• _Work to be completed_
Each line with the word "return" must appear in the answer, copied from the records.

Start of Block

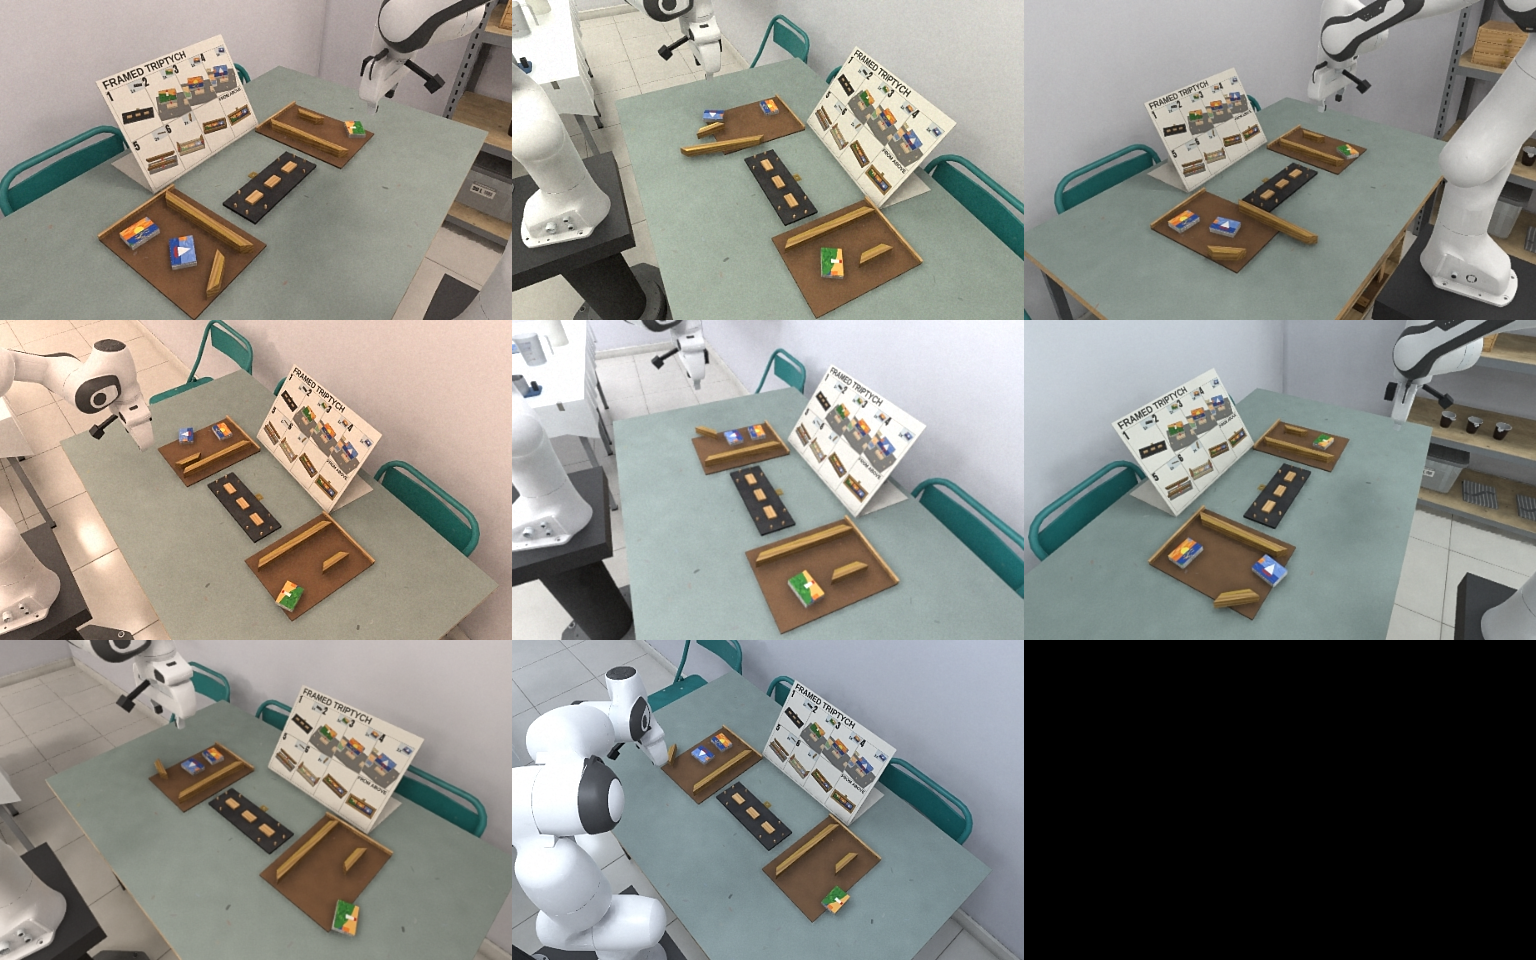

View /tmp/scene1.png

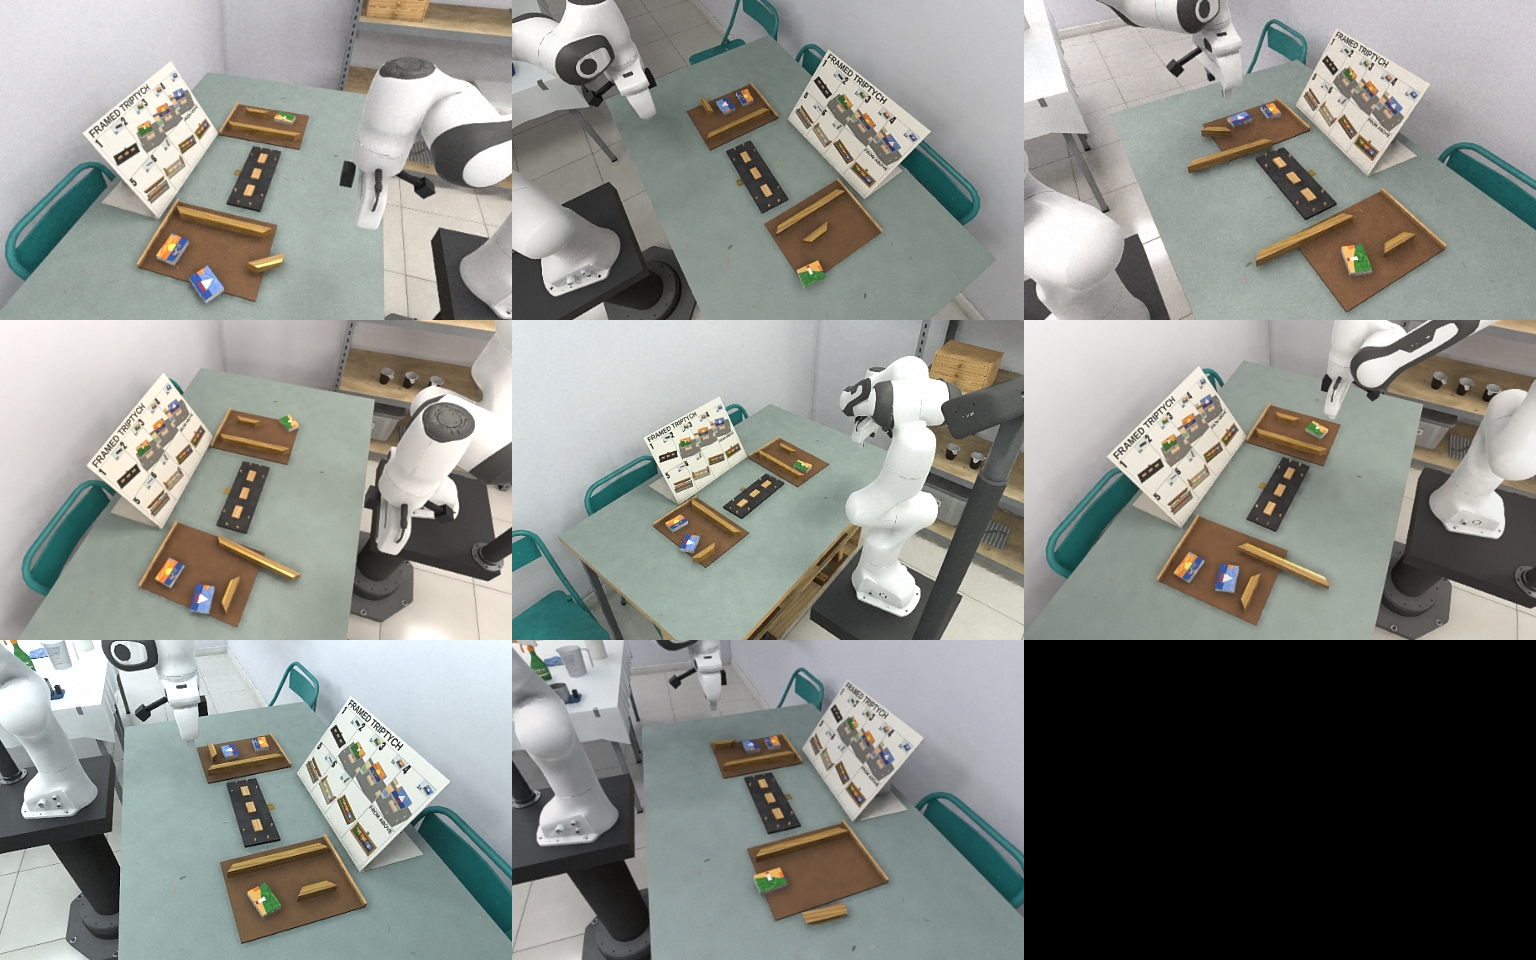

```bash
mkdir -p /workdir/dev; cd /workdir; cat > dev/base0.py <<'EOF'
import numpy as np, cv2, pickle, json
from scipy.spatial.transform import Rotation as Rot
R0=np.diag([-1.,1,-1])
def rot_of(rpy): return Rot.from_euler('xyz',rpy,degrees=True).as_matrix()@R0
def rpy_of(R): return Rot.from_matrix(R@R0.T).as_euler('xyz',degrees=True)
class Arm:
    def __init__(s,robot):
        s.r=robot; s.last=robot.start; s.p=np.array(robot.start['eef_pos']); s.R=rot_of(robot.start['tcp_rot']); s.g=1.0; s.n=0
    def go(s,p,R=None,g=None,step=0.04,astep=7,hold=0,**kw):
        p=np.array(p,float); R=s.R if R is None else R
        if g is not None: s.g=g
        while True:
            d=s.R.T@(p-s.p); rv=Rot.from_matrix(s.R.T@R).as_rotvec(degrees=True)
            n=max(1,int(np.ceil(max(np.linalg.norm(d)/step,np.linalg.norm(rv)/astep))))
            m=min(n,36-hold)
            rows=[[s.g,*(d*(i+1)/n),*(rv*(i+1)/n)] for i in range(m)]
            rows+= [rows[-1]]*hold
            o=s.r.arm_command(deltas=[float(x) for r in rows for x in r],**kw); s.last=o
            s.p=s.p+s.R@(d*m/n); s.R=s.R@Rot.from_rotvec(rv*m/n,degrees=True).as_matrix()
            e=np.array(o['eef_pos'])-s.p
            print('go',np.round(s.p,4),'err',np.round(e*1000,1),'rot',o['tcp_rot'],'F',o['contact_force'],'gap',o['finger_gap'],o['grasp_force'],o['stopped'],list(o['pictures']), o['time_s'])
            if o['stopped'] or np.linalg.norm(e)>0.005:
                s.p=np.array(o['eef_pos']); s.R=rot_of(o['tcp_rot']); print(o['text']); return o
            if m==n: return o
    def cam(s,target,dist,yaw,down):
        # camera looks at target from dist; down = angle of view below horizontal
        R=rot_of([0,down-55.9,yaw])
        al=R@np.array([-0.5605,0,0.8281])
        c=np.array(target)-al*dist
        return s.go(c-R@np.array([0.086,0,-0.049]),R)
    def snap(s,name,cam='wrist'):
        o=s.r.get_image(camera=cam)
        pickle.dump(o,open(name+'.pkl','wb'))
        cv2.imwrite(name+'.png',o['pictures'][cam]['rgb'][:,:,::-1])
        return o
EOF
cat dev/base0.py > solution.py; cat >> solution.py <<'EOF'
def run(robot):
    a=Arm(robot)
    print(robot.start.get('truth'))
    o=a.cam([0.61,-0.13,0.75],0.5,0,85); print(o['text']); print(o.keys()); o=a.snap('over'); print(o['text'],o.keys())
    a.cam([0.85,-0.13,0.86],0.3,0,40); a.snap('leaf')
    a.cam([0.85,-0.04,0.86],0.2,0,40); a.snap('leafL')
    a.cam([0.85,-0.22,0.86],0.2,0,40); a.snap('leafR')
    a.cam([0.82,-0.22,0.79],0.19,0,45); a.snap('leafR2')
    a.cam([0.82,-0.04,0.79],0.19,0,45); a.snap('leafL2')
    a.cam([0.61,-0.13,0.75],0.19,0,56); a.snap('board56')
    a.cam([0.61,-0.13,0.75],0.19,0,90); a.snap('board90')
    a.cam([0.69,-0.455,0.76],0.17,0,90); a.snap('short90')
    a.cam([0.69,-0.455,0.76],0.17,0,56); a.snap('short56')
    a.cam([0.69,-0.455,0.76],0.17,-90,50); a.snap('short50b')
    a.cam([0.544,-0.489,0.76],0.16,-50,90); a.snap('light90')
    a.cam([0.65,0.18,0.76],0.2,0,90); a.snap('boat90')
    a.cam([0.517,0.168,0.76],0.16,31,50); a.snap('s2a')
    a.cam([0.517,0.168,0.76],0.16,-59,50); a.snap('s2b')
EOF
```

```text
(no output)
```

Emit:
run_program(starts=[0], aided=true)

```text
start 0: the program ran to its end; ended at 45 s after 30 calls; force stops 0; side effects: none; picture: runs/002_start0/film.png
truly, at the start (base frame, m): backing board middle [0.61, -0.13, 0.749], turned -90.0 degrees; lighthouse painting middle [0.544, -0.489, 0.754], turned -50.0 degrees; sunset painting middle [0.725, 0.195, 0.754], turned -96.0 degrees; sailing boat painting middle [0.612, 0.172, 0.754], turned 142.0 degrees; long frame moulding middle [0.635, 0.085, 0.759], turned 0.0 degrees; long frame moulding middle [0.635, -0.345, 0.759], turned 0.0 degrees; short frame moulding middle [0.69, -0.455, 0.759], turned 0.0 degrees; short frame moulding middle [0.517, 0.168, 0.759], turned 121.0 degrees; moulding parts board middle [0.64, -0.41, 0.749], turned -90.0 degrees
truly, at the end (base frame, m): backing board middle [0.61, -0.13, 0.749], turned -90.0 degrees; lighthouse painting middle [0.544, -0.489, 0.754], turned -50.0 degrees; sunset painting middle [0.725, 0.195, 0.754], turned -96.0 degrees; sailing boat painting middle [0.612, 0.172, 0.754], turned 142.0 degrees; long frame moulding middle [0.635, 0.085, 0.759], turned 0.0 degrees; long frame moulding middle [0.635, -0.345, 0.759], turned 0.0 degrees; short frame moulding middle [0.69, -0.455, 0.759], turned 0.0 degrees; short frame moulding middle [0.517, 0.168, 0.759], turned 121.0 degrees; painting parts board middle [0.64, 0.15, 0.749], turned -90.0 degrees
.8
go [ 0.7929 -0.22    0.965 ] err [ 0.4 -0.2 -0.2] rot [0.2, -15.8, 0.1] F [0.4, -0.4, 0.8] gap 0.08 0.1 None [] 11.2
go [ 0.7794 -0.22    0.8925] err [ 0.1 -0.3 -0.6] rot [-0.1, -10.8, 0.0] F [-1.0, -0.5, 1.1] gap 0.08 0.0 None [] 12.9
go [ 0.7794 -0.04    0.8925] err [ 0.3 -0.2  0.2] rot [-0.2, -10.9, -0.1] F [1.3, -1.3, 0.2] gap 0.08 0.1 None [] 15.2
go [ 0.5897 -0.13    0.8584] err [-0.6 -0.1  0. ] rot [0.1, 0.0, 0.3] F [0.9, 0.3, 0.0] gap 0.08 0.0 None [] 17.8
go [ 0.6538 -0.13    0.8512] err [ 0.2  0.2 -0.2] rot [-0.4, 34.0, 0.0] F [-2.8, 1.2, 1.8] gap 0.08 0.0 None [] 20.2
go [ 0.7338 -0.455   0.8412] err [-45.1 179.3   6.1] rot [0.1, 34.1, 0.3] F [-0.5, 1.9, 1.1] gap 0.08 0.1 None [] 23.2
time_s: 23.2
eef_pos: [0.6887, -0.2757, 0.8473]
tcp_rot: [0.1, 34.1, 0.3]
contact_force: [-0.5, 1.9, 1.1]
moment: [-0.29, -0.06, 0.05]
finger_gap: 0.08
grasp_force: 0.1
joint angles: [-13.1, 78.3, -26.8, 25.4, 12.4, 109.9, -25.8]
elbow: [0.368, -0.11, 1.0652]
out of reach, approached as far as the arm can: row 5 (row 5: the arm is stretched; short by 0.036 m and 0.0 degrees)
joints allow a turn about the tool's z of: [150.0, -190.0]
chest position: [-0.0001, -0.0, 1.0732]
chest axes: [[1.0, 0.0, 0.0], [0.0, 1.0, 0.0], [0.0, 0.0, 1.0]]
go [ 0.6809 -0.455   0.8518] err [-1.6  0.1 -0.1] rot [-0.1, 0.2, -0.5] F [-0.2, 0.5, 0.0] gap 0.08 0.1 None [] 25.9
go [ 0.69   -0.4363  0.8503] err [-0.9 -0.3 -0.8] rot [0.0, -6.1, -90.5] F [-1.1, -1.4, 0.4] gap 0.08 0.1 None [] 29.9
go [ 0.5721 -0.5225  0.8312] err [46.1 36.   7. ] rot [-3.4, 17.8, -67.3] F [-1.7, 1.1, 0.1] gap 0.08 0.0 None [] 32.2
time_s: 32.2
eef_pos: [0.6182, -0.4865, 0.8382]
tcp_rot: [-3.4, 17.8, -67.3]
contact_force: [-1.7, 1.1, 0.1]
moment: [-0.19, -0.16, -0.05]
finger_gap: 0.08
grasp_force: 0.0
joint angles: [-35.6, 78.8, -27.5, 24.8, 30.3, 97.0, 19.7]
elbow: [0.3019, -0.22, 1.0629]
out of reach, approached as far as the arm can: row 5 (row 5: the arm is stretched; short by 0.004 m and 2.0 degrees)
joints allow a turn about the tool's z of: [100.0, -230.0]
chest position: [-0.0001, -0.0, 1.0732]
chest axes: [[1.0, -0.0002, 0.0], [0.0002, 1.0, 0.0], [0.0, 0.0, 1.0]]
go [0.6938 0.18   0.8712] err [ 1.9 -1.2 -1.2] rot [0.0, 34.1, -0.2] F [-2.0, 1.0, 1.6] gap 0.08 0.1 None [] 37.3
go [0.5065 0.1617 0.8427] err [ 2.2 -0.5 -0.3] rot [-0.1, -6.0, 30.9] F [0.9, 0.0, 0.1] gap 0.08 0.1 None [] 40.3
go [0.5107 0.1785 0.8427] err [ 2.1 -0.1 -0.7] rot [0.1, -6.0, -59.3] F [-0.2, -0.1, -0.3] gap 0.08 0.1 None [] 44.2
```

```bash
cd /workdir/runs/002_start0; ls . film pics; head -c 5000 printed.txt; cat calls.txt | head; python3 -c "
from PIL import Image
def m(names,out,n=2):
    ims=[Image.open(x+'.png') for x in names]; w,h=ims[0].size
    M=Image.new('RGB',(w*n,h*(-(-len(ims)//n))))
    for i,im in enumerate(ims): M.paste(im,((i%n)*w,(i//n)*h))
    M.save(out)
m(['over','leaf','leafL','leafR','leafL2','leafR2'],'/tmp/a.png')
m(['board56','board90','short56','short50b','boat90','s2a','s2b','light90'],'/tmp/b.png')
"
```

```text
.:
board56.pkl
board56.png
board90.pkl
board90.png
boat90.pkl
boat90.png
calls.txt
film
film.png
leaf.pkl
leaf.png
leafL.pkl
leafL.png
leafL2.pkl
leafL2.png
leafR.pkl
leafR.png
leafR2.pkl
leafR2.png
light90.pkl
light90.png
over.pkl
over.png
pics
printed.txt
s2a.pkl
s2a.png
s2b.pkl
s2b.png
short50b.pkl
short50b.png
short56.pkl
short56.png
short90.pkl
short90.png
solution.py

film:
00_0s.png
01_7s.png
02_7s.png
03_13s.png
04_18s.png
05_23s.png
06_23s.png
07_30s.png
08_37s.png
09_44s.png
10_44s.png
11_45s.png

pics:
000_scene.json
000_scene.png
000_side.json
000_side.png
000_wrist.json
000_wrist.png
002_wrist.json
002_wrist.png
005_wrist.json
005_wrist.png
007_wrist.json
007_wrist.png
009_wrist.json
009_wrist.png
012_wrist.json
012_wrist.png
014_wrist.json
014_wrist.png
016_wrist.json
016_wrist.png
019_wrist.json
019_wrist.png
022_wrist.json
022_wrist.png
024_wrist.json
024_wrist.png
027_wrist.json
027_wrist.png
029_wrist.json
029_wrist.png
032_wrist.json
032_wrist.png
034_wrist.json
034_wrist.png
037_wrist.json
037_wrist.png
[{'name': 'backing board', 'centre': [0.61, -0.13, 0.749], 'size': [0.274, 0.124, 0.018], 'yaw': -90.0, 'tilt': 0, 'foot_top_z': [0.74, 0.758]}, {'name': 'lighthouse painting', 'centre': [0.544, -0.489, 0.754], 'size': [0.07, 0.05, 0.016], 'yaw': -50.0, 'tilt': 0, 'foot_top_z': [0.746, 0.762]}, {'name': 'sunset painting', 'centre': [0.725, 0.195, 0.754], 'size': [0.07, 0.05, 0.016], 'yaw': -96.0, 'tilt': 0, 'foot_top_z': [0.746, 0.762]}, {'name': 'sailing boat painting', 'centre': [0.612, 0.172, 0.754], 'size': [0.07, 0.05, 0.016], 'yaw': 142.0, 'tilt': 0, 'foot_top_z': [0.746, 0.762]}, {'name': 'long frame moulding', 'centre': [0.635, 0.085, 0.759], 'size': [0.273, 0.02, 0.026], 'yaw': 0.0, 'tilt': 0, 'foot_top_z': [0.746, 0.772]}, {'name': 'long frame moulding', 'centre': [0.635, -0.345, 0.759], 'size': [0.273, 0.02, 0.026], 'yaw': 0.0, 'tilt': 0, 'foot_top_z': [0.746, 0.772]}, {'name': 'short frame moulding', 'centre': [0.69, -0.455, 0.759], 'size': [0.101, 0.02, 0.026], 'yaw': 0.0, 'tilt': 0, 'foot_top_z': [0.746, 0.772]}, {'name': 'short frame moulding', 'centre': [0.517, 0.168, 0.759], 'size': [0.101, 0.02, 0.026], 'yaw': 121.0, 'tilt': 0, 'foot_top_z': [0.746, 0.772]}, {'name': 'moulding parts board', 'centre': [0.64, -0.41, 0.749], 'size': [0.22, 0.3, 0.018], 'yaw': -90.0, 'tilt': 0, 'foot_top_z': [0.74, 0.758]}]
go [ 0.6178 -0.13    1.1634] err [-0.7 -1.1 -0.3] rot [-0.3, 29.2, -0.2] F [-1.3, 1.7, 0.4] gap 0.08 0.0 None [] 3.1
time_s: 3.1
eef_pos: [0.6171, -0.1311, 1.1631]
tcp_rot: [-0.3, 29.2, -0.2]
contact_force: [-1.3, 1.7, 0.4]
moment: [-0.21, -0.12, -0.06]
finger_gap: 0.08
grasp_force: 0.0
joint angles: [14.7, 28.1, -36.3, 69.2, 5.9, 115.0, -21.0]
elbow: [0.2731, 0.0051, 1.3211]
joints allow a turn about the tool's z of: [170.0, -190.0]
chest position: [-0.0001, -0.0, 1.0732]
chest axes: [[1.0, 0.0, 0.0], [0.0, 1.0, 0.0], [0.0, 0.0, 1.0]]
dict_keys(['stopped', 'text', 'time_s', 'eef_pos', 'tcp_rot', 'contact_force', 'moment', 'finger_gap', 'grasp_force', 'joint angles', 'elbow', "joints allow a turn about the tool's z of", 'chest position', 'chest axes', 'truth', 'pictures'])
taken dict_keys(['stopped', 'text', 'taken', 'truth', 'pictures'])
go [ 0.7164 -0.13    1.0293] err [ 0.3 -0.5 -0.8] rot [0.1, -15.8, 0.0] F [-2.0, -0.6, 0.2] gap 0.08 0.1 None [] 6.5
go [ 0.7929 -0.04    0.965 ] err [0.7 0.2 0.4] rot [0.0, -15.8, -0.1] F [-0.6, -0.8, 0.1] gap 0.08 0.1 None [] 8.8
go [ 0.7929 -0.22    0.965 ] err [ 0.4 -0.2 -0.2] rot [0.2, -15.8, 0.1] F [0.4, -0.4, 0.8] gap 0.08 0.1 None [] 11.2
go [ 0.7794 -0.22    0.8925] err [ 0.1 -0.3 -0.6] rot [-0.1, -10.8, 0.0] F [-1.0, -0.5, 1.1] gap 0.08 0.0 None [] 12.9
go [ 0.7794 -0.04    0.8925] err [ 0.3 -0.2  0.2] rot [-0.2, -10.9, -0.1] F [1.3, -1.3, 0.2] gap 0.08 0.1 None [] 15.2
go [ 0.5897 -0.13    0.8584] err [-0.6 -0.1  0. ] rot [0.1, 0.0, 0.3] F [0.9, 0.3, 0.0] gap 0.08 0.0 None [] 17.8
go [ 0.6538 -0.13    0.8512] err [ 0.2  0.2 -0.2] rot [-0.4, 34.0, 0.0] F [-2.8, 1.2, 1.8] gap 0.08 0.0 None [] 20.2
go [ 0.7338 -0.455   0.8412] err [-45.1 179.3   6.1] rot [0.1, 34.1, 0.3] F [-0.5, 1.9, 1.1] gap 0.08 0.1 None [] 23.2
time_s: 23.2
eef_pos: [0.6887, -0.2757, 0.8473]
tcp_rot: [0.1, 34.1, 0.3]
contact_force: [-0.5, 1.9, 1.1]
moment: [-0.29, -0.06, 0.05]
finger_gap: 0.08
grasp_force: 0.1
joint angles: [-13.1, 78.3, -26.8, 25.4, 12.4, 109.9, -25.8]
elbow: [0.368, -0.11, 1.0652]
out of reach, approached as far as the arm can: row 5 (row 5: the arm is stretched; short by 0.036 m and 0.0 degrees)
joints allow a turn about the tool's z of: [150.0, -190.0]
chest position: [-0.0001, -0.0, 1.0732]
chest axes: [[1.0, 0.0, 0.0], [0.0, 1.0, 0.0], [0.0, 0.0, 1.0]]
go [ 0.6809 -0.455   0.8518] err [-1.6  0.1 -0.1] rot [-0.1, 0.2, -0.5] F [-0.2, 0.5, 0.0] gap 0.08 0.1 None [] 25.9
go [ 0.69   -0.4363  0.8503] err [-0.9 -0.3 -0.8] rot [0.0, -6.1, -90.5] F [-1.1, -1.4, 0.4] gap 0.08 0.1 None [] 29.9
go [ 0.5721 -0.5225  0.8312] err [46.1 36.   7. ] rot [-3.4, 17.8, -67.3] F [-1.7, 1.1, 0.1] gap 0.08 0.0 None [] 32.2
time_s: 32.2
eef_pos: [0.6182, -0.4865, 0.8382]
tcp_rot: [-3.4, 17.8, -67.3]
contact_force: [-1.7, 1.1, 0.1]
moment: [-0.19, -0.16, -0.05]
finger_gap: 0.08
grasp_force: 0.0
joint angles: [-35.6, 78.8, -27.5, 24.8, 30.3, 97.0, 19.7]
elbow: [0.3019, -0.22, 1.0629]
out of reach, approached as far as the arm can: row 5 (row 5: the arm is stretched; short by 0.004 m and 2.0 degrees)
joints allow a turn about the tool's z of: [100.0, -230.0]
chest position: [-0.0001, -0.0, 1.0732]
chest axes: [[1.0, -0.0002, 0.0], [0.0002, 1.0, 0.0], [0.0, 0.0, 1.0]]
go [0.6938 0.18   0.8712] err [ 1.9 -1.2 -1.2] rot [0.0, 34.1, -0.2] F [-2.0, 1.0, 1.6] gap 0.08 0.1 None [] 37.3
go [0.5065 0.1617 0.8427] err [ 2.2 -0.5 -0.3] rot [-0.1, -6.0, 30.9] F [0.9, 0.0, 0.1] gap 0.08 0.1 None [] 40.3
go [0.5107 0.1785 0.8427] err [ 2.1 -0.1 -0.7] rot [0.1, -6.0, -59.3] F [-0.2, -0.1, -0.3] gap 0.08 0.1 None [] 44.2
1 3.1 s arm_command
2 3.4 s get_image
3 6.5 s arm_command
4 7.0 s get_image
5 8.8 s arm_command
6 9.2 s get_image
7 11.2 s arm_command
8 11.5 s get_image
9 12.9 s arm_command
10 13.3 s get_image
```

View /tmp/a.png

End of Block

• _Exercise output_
def rot_of(rpy): return Rot.from_euler('xyz',rpy,degrees=True).as_matrix()@R0
def rpy_of(R): return Rot.from_matrix(R@R0.T).as_euler('xyz',degrees=True)
                s.p=np.array(o['eef_pos']); s.R=rot_of(o['tcp_rot']); print(o['text']); return o
            if m==n: return o
        return s.go(c-R@np.array([0.086,0,-0.049]),R)
        return o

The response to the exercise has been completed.